As last personal recommendation, I would replace variable names, such as d
, G
, or small
, with longer self explanatory names, like node_degrees
, graph
, node_with_low_degrees
.作为最后的个人建议,我会将变量名称(例如d
、 G
或small
)替换为更长的自解释名称,例如node_degrees
、 graph
、 node_with_low_degrees
。
import matplotlib.pyplot as plt
import networkx as nx
import numpy as np
A = [[0, 1.51, 0, 1.71, 0],
[0, 0, 2.11, 1.81, 2.31],
[0, 0, 0, 1.31, 1.41],
[0, 0, 0, 0, 1.11],
[0, 0, 0, 0, 0]]
G = nx.from_numpy_matrix(np.matrix(A), create_using=nx.DiGraph)
layout = nx.spring_layout(G)
labels = nx.get_edge_attributes(G, "weight")

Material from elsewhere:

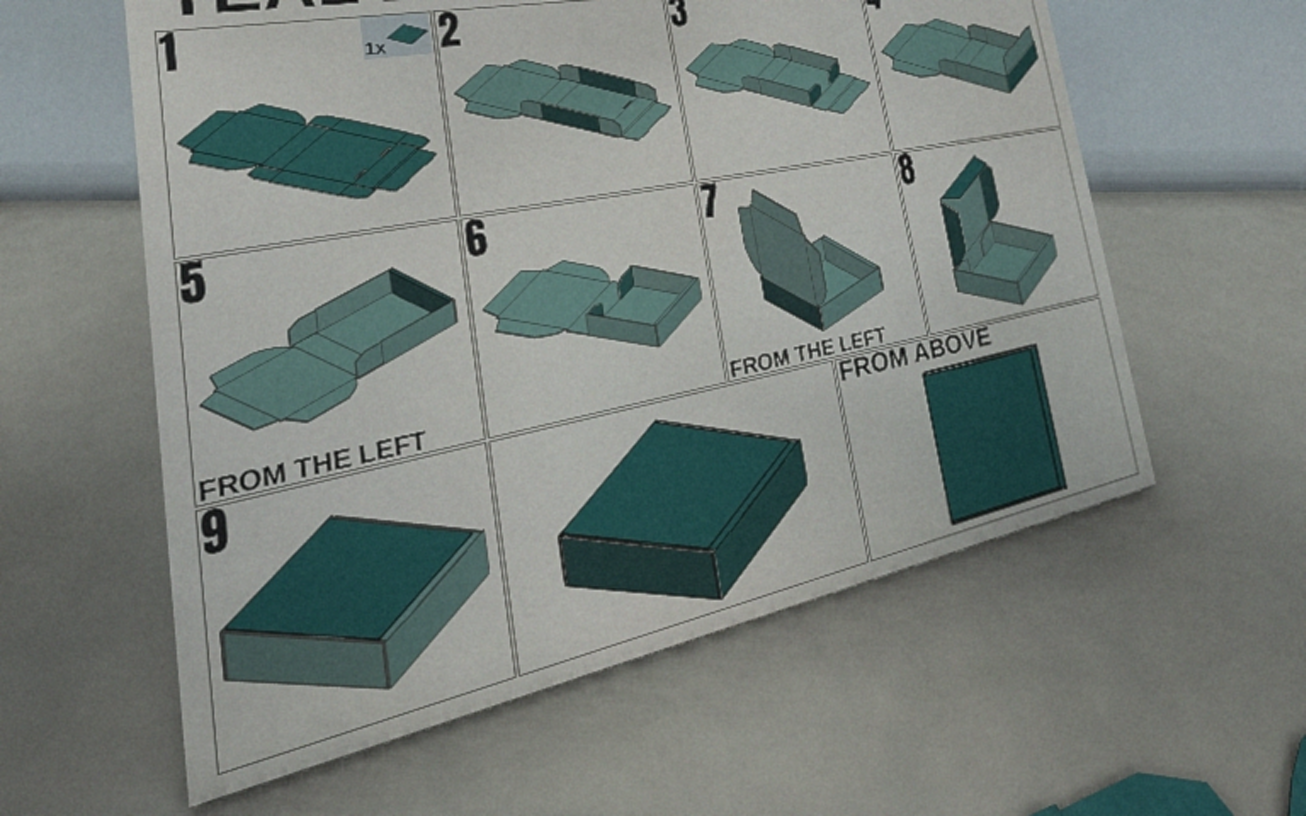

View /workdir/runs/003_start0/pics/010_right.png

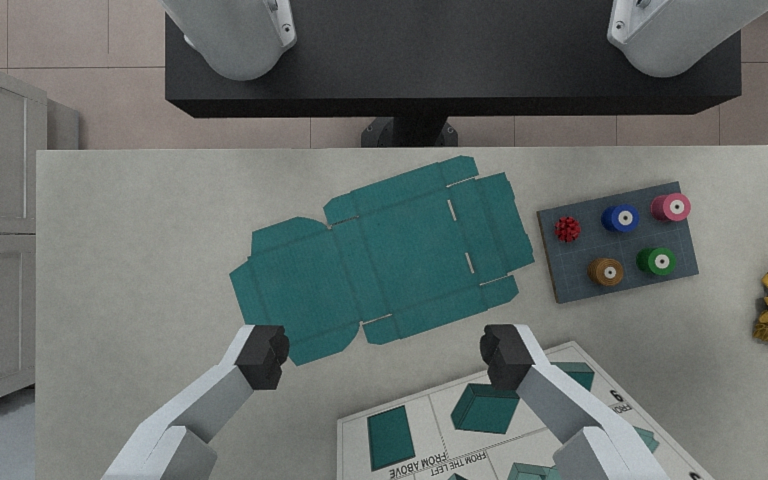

# a list of the node labels in the right order
raw_labels = ["A1", "K2", "D3", "E4", "Z30"]
lab_node = dict(zip(G.nodes, raw_labels))
print("Degree centrality weight")
d = G.degree(weight='weight')
print(d)
large = []
small = []
for node in G:
if d[node] > 4:
large.append(node)
else:
small.append(node)
print("Small", small)
print("Large", large)
nx.draw_networkx_edges(G, layout)
nx.draw_networkx_nodes(G, layout, nodelist=large, node_size=100)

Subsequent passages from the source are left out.